One of the costliest mistakes is deleting pages without setting up proper redirects. This creates 404 errors and frustrated users. Always redirect deleted pages to the most relevant existing content on your site.

Not involving stakeholders

Content pruning can affect other parts of your business. For instance:

  • Marketing campaigns may link to pages you’re considering for removal.
  • Sales teams might reference specific articles.

Since solopreneurs make all the decisions, you don’t have a team to notify before making major changes and deletions. Just be sure to document your decisions in case you ever decide to outsource.

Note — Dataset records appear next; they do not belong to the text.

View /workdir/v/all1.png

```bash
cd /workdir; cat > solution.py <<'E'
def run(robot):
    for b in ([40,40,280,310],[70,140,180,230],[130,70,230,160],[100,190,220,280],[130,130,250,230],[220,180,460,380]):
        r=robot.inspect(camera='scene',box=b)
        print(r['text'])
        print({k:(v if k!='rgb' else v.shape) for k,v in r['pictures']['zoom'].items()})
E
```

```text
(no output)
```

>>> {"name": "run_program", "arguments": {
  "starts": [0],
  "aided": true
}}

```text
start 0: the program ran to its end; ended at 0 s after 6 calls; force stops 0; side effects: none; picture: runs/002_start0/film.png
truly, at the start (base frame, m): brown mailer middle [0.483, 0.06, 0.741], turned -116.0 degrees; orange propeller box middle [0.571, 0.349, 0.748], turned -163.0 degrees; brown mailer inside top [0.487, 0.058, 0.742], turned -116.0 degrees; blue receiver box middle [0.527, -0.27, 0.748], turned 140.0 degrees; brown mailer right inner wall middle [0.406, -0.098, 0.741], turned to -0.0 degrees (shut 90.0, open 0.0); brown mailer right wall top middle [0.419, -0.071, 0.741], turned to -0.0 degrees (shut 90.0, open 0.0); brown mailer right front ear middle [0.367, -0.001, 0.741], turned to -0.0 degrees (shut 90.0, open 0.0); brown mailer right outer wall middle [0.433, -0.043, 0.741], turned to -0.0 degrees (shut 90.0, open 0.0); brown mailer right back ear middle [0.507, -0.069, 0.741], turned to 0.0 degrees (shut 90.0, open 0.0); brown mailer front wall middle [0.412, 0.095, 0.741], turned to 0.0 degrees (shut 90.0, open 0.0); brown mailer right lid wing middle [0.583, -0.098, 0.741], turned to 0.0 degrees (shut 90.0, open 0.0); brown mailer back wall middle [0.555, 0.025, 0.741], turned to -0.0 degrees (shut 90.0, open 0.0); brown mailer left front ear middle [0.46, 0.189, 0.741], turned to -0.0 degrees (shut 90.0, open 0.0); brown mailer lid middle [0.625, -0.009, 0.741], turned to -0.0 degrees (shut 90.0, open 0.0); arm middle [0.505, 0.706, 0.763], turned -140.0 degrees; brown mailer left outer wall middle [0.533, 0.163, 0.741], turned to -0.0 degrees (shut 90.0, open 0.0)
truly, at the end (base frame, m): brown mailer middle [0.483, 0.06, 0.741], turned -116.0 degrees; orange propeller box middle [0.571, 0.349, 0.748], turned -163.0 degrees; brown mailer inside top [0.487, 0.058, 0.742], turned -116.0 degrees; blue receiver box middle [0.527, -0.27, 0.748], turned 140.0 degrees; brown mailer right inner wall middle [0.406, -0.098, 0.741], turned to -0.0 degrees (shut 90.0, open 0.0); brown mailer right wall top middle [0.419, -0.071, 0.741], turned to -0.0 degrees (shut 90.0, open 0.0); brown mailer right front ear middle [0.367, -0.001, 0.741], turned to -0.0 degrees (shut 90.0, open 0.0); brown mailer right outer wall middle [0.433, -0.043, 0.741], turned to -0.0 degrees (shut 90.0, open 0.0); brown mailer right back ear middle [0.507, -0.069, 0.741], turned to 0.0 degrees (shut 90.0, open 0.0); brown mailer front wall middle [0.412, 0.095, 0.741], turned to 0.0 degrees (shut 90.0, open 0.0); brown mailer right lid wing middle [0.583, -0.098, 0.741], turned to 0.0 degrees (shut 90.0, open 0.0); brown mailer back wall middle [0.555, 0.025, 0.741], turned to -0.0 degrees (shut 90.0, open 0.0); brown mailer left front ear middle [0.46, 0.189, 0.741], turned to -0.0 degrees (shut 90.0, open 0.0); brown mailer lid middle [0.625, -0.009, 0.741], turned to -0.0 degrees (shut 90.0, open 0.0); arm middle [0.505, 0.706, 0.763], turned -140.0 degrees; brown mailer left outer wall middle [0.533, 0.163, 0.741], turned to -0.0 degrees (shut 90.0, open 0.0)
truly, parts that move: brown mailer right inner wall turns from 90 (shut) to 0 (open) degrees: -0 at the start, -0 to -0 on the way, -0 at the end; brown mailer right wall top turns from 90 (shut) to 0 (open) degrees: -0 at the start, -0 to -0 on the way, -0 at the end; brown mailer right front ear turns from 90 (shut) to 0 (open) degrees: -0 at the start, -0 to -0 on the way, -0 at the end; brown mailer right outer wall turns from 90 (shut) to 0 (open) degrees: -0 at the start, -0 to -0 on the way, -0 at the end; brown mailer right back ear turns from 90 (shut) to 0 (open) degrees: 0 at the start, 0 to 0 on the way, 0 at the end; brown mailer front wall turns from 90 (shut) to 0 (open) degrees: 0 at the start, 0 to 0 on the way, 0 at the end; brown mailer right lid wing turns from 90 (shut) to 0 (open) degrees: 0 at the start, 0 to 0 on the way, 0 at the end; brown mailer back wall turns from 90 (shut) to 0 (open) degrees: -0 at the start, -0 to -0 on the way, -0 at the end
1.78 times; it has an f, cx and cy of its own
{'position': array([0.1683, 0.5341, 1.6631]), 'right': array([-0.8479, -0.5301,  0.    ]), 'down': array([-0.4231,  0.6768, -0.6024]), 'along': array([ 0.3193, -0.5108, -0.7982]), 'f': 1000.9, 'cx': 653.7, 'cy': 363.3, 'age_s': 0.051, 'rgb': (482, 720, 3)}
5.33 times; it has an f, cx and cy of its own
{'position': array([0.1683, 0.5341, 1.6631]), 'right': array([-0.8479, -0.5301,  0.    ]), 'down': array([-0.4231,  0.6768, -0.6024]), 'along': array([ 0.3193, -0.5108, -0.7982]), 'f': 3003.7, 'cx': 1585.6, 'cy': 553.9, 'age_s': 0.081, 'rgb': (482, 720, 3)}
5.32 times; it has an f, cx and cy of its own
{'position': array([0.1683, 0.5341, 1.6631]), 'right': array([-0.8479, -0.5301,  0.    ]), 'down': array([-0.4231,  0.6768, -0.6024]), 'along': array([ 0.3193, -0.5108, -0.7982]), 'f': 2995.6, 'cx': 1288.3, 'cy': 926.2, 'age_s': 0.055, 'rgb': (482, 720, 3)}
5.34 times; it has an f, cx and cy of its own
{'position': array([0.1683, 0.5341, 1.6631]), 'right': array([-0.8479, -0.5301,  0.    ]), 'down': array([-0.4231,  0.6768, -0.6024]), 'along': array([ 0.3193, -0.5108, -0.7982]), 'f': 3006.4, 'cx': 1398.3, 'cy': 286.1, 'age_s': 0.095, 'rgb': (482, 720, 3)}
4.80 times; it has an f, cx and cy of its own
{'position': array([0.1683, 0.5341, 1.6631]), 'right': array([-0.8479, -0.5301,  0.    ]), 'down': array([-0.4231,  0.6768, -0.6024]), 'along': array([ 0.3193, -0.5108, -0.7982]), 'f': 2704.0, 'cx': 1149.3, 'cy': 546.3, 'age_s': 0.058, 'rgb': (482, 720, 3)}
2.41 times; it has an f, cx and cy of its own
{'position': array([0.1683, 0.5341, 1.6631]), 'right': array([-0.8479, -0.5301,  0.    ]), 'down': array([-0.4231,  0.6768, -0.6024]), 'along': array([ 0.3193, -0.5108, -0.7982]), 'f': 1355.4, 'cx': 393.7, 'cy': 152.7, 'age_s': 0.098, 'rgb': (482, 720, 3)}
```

Make Content Pruning Easier with These Tools

Source: Webgator

The right tools can speed up your content audit and help you make better decisions about what to keep and what to get rid of.

Essential analytics tools

Start with these free options:

  • Google Analytics: Shows traffic, bounce rates, and user behavior
  • Google Search Console: Reveals search performance and indexing issues
  • Screaming Frog: Crawls your site for technical SEO problems

For deeper analysis, consider paid tools like:

  • Ahrefs: Comprehensive SEO data and competitor research
  • SEMrush: Keyword tracking and content gap analysis
  • Clearscope: Content optimization and performance insights

Simple scoring systems

Create a simple point system to evaluate each page:

  • Traffic: 0 to 10 points based on monthly visitors
  • Engagement: 0 to 10 points for time on page and bounce rate
  • Links: 0 to 10 points for backlinks and internal links
  • Relevance: 0 to 10 points for topic alignment with your goals

Pages scoring below 15 to 20 points are good candidates for pruning.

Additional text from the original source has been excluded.